Ce n'est pas parce que je sens toutes les limites du maître des insoumis que je fais pour autant confiance à François Ruffin. D'abord parce que des gens de sa ville-ville-ville m'en ont bien parlé, maman (allusion à "la Pêche aux moules-moules-moules" du "Petit rapporteur" et parler, c'est rapporter). Ils me l'ont décrit comme un illusionniste qui n'avait nul souci réel des gens qu'il prétendait défendre à grand bruit dans "Fakir", sa feuille de chou d'agitation locale. Et de fait je n'aime pas ce tropisme américain qui lui fait prendre des exemples de veuves et d'orphelins qu'il appelle par leur prénom pour mieux feindre une proximité affichée avec eux qui, dans la mesure où il les connaît et où ils ne sont pas de purs personnages de fiction comme l'écrivain Chloé Delaume quicommençait bon nombre de ses textes en disant qu'elle s'appelait Chloé Delaume et qu'elle était un personnage de fiction, sont éventuellement venus lui exposer leurs ennuis dans sa permanence et lui raconter leurs malheurs dans son bureau des pleurs en comptant bien qu'il ferait le saule pleureur. Tous les candidats à l'élection présidentielle américaine usent de ce détestable subterfuge de prénommer leurs concitoyens pour en faire des exemples de leur compassion surjouée. Dans "Merci patron", il s'est servi des Klur comme de faire-valoir.
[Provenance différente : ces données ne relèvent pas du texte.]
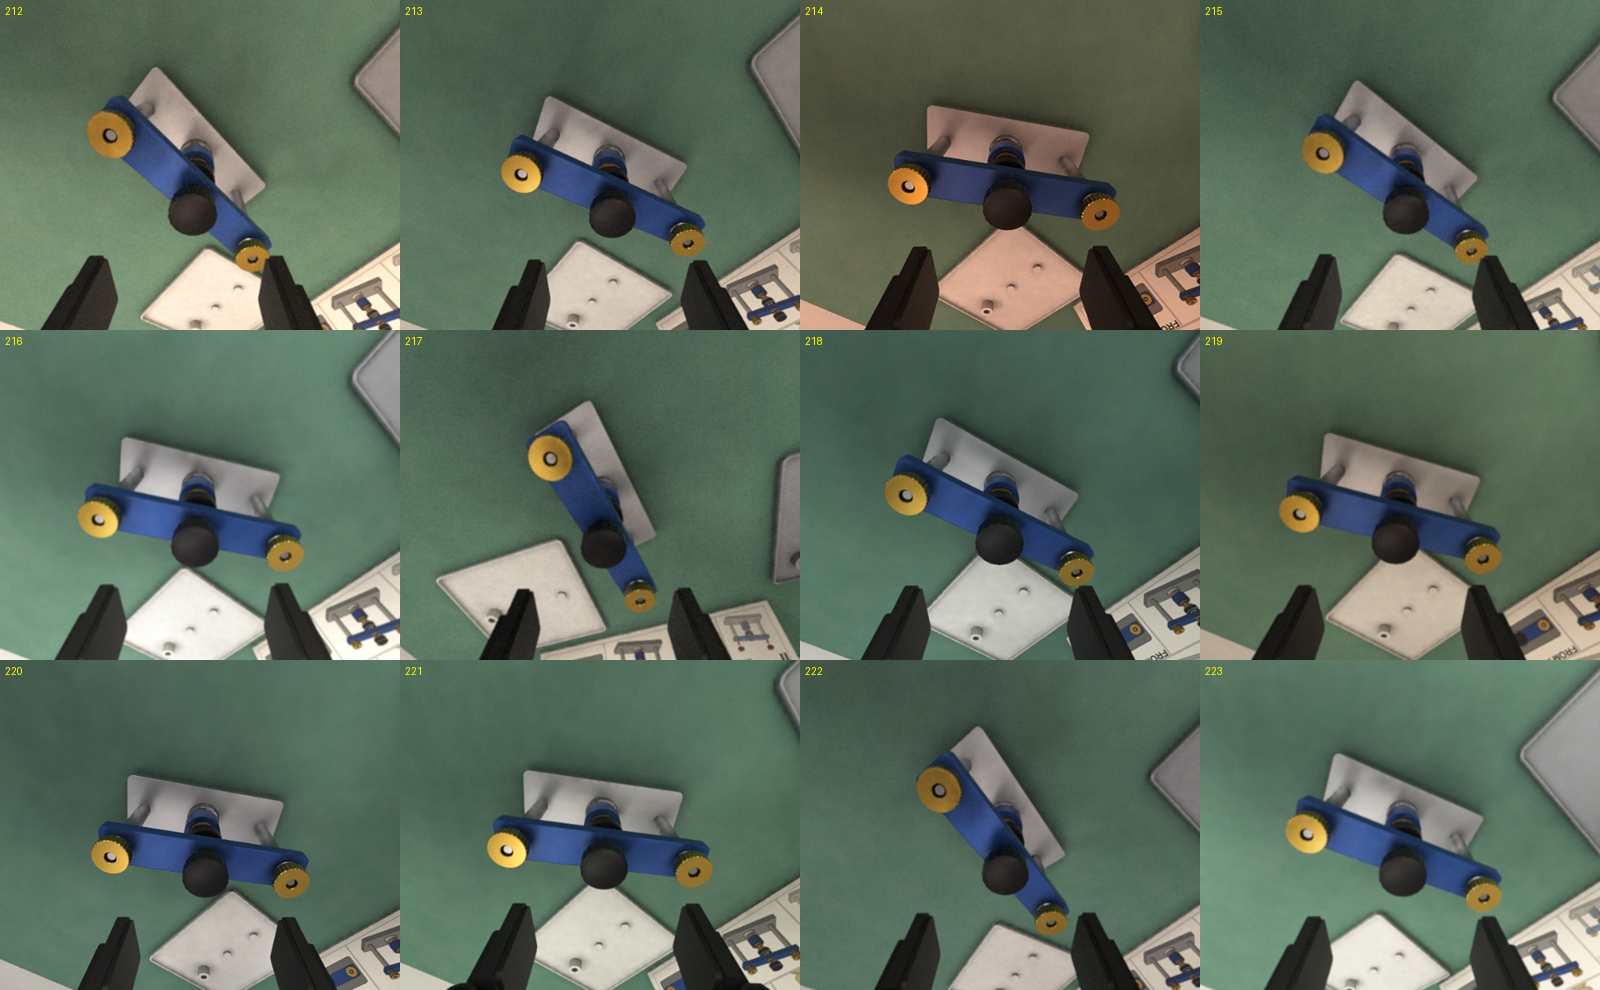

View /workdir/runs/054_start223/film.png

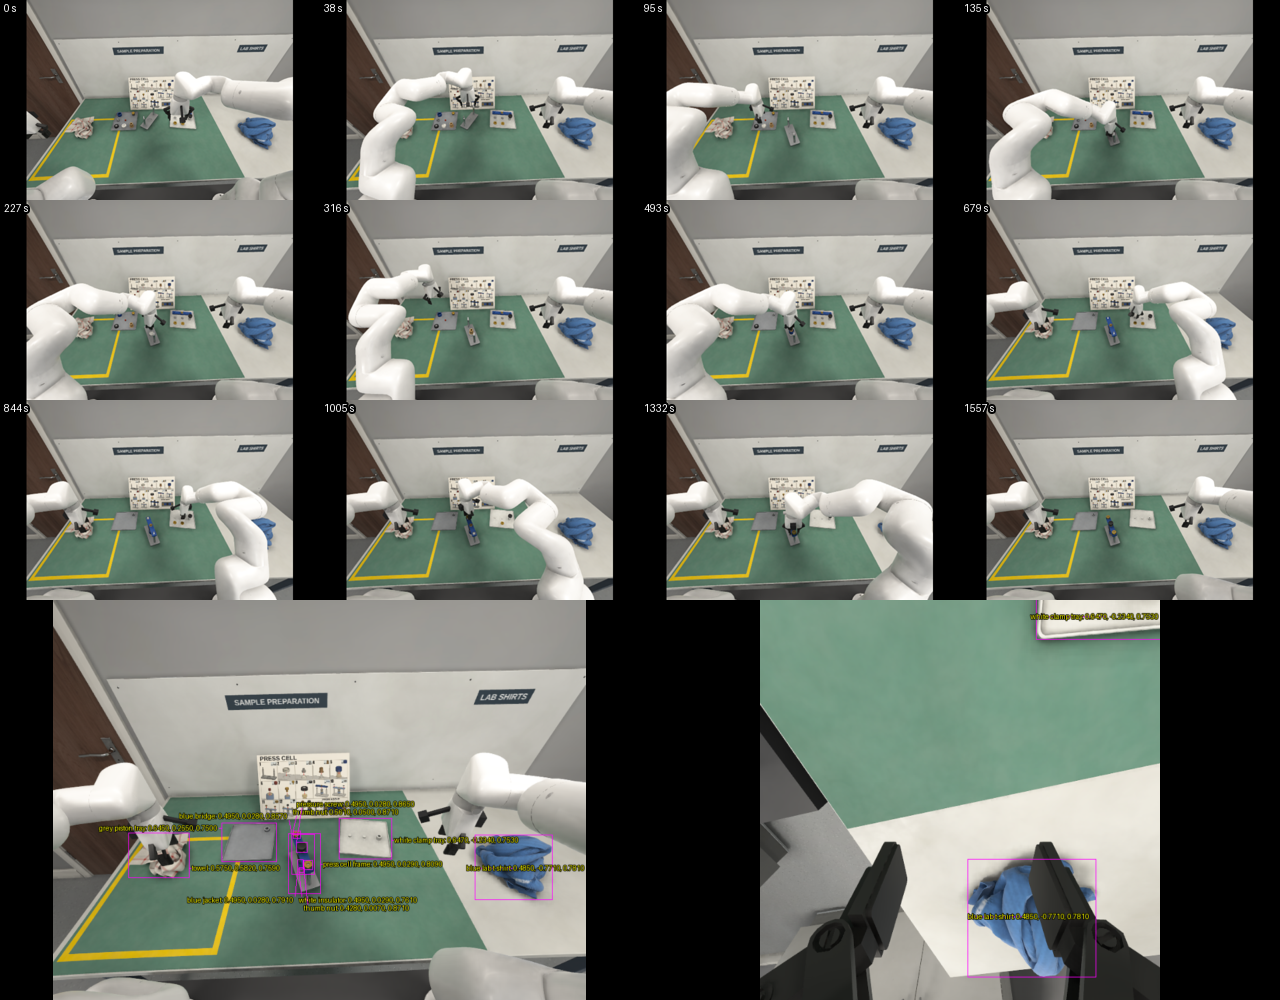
François Ruffin a un tropisme hystrionique comme tous les membres de la France insoumise et comme généralement tous ceux qui parlent d'éducation populaire. Ils ne se voient pas comme des porte-parole du peuple, mais ils se prennent pour ses éducateurs et se rapprochent de lui en croyant parler comme lui, mais en parlant trop fort et de ce fait en parlant faux. Leur nouvelle égérie Annie Ernaux avait pourtant fustigé ce "parler fort" de la génération d'après-guerre qui l'avait fait souffrir, car jamais on n'était calme. Les conversations duraient jusqu'à pas d'heure. Les tablées se prolongeaient sous le feu des boissons distillées qu'on absorbait d'abondance. On parlait de la guerre, on parlait fort et on claquait les portes. Le peuple s'est civilisé depuis, il a pris des manières. Aujourd'hui, les déclassés sont dévoués et s'ils crient quand on leur fait mal, c'est sans broncher qu'ils soutiennent le service public et que le "monde ne tient qu'au fil des filles gentilles", comme le chantait Laurent voulzy beaucoup plus doucement que ne rugit Jean-Luc Mélenchon ou que ne glapit François Ruffin.
Ce dernier serait une valeur montante, mais de quoi a accouché "Nuit debout"? Et quels sont les bénéfices secondaires de la mue de Fabien Roussel en homme de droite? À quoi joue la gauche de la gauche? Seul Olivier Faure tient son rang et redresse la barre du parti socialiste. Vu comme il l'a ramassé dans le ruisseau, il a fort à faire et s'il arrivait à le redresser, ce serait un exploit.